Chapter 13 of the Biographia Literaria begins with a discussion of transcendental philosophy in which Coleridge says that the aim of the transcendentalist is to see the self within infinity. He regards transcendentalism as the result of two infinite forces that counteract each other "by their essential nature." However, this description is fraught with mysticism and does not contain a justification of why these forces should produce anything at all, let alone anything transcendent.

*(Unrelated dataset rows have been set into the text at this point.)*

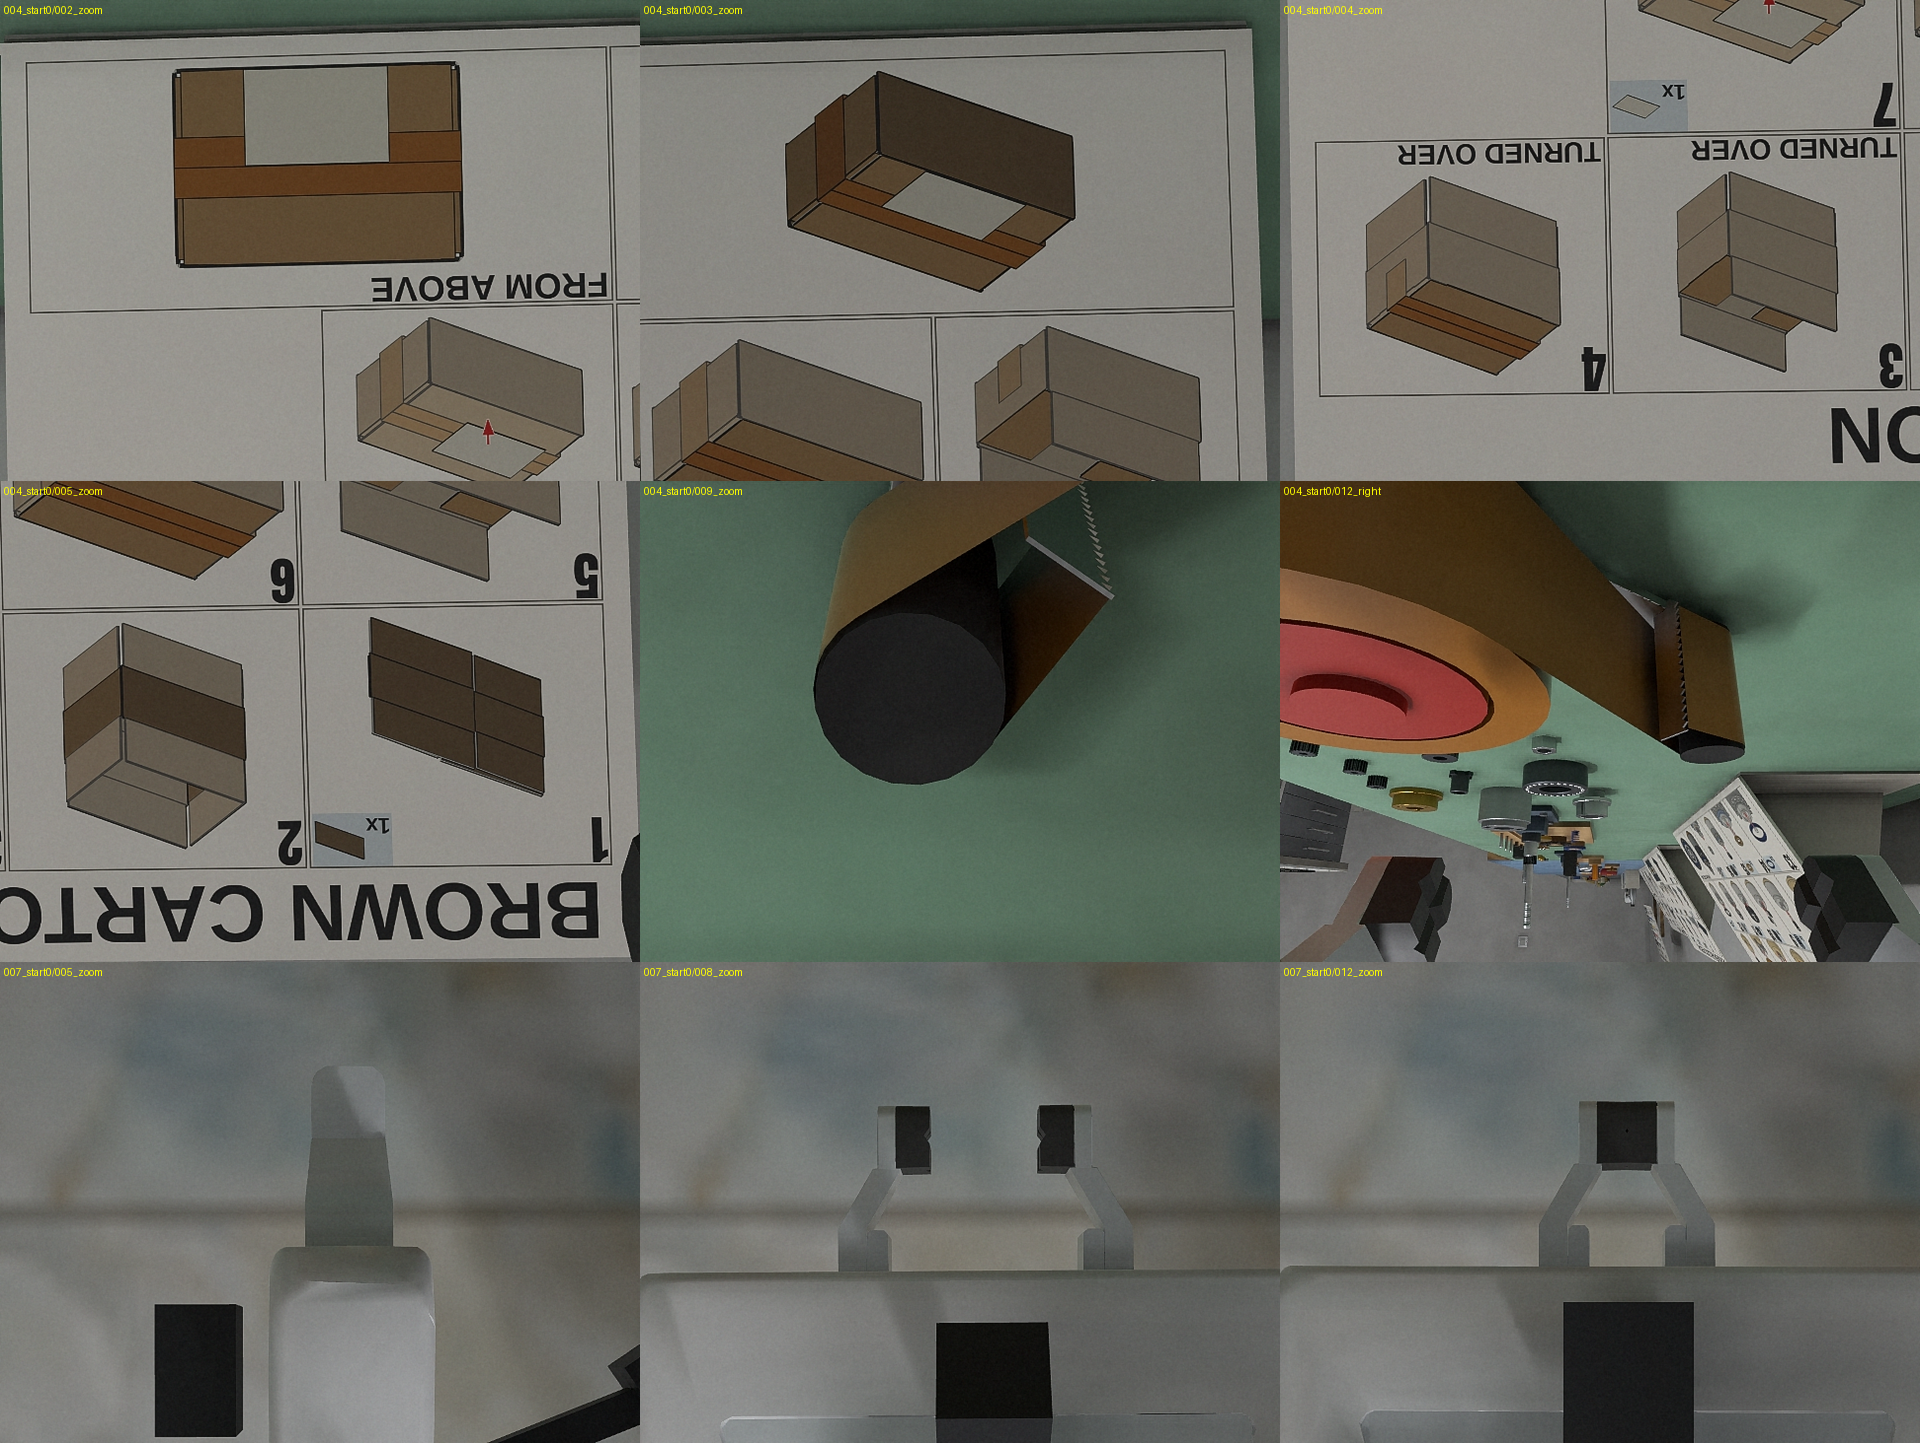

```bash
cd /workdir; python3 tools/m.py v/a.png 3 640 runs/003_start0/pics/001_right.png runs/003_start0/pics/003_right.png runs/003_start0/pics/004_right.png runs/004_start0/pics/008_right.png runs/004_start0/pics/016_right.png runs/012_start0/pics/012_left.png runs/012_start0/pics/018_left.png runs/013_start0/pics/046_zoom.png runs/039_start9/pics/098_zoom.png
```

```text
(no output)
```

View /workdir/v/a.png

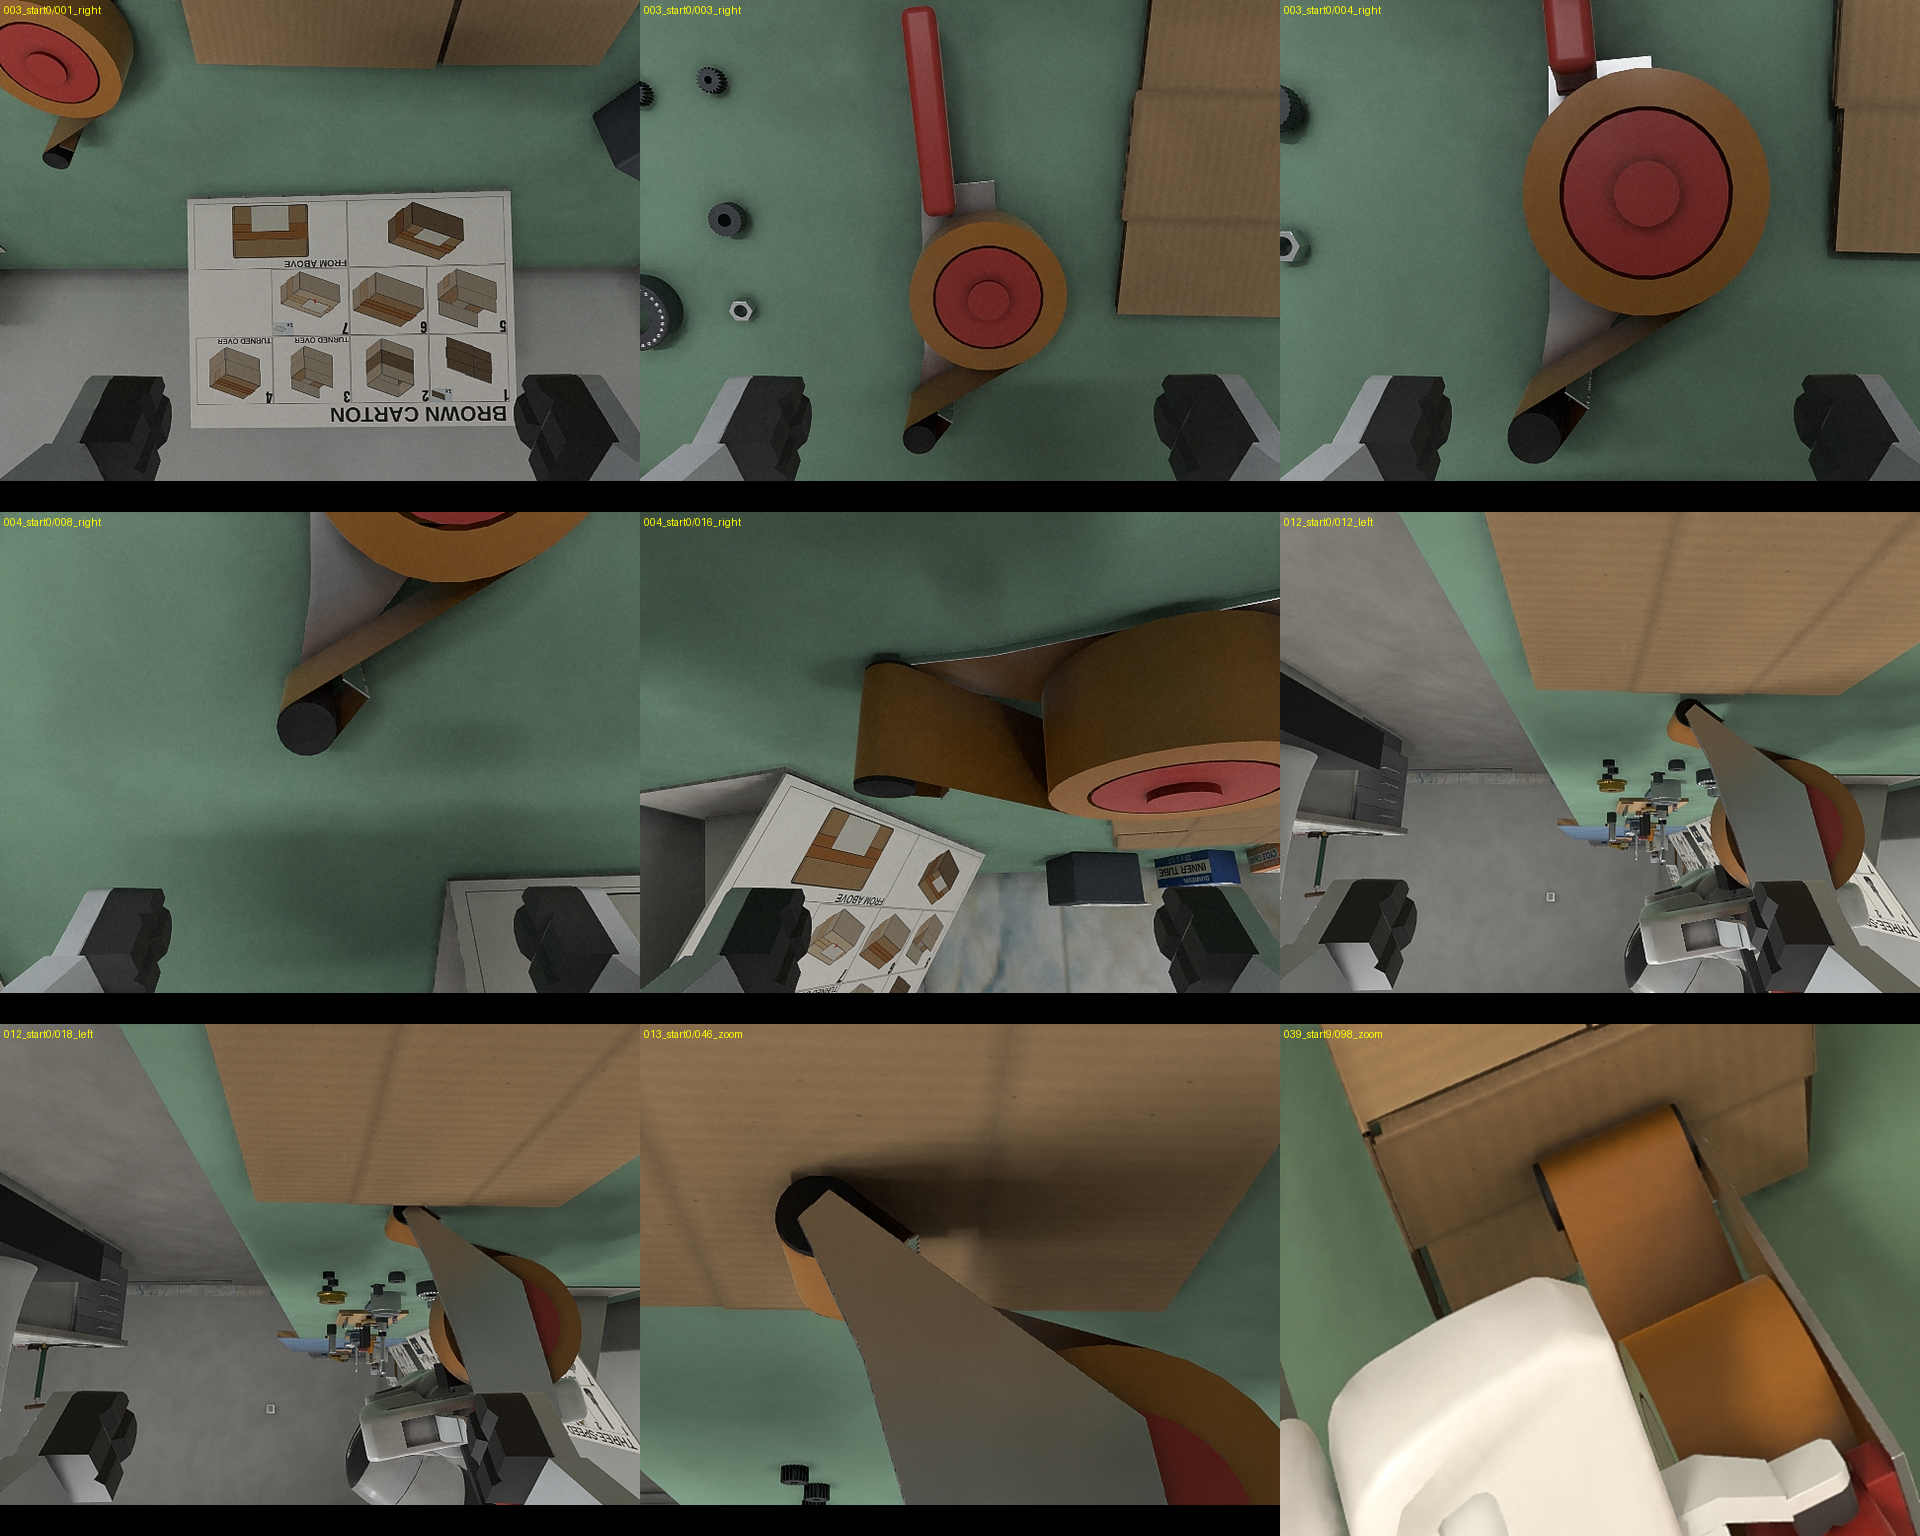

The main point of the chapter, however, is to simplify Coleridge's definition of imagination and to distinguish it from fancy. Coleridge reproduces a long letter from a friend, criticizing him for the length and complexity of his arguments on the subject of imagination. He then divides imagination into two categories. The primary imagination is "the living power and prime agent of all human perception." The secondary imagination is an echo of this, operating in the same way, but to a lesser degree. Finally, fancy is entirely different from imagination, and consists of "a mode of memory emancipated from the order of time and space."
Coleridge's explanations are often difficult to follow, and this is particularly true in the Biographia Literaria, where he often scatters his remarks on a subject over several chapters. The distinction between fancy and imagination appears in several places, including chapter 4 and chapter 12. However, the final brief paragraphs of chapter 13 come closer than anything else to being Coleridge's definitive pronouncement on the issue.